Consistently identifying effective WASH interventions that reduce schistosomiasis infection risks is challenging. One issue entails the heterogeneity in human activities that puts individuals at risk of infection. Exposure to parasites varies based on the water-related activity, time of day, duration in the water, location, and individual characteristics. Another issue is the lack of a systematic framework for identifying water-related exposures. There is a need to effectively combine diverse types of data to construct robust infection risk indicators that can be utilized across study settings and data collection methods.

Survey-based approaches or direct observations are common methods for recording schistosomiasis-related exposures. Wearable cameras offer an alternative to these approaches to enable the measurement of water-related activities from first person perspectives. Previously unrecognized activities that may contribute to parasite exposure may be identifiable with wearable cameras.
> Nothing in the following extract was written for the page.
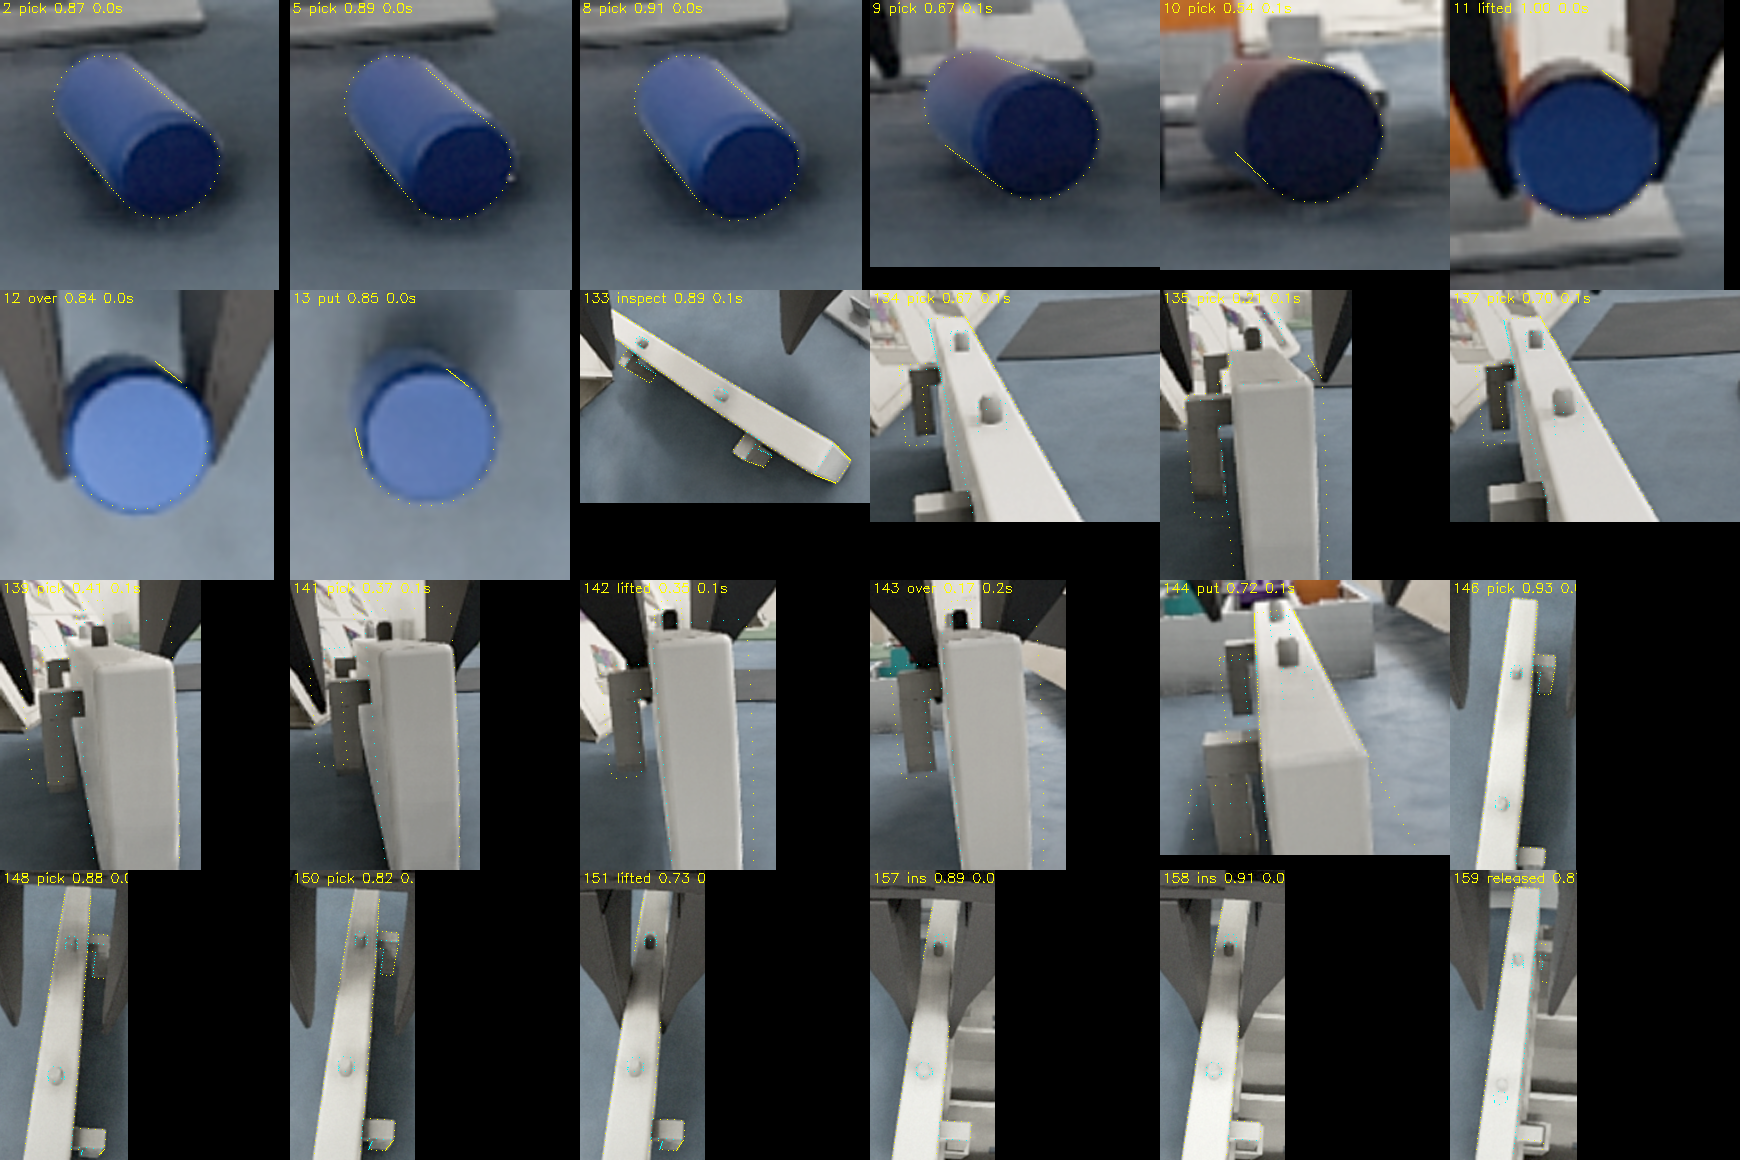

This project will use data from ongoing studies in rural villages in Uganda. Ethics approval will be obtained prior to the start of this project. Depending on restrictions due to the ongoing pandemic, it is expected that this data will be collected prior to the start of this DPhil project. Otherwise, this data will be collected within the first year of the DPhil project. The study designs are as follows. A cross-sectional survey of 600 individuals in 300 households from 10 villages will be completed. To measure infection status/intensity, one child (aged 5+ years) and one adult (aged 18+ years) will be sampled from each household. For 300 of these individuals, wearable cameras that capture an image every 1-3 minutes will be worn for one day. WASH data will be collected on every person aged 1+ years within sampled households (approx. 1500 individuals). To directly observe water contact patterns at the village level, an observational study will be conducted, whereby trained water site observers will record information on every person entering a pre-identified lake site (including the time of day, duration, and activity). Contact sites will be observed for one week. The DPhil candidate will have the opportunity to contribute to the existing fieldwork study designs through follow-up studies.

Epidemiological analyses (Aims 1-3) will focus on data from household surveys and records of directly observed water contact from a trained water site observer.


  1. Establish a systematic framework for identifying schistosomiasis-related exposures.
  2. Construct and validate exposure/activity-based indices
  3. Determine the cross-sectional association of exposures with schistosomiasis infection prevalence and intensity
  4. Explore the dimensions of exposures captured by wearable cameras as compared to other approaches

The student will gain skills in literature review, study design, primary data collection, epidemiological data analysis, statistical programming, data annotation, and research presentation. Training in schistosomiasis epidemiology and fieldwork will be provided. Protocols for wearable camera data exploration and annotation are available.


This project requires approximately 1-2 months of fieldwork in rural Uganda over the course of the DPhil project. The study is in close collaboration with the Uganda Ministry of Health. Experienced field teams from Uganda will co-lead the primary data collection with the primary supervisor.

prospective candidate

Candidates ideally will have postgraduate training in global health, epidemiology, or a related discipline as well as experience in statistical/quantitative analyses of health data. Interest in parasitic infections and good communication skills are necessary.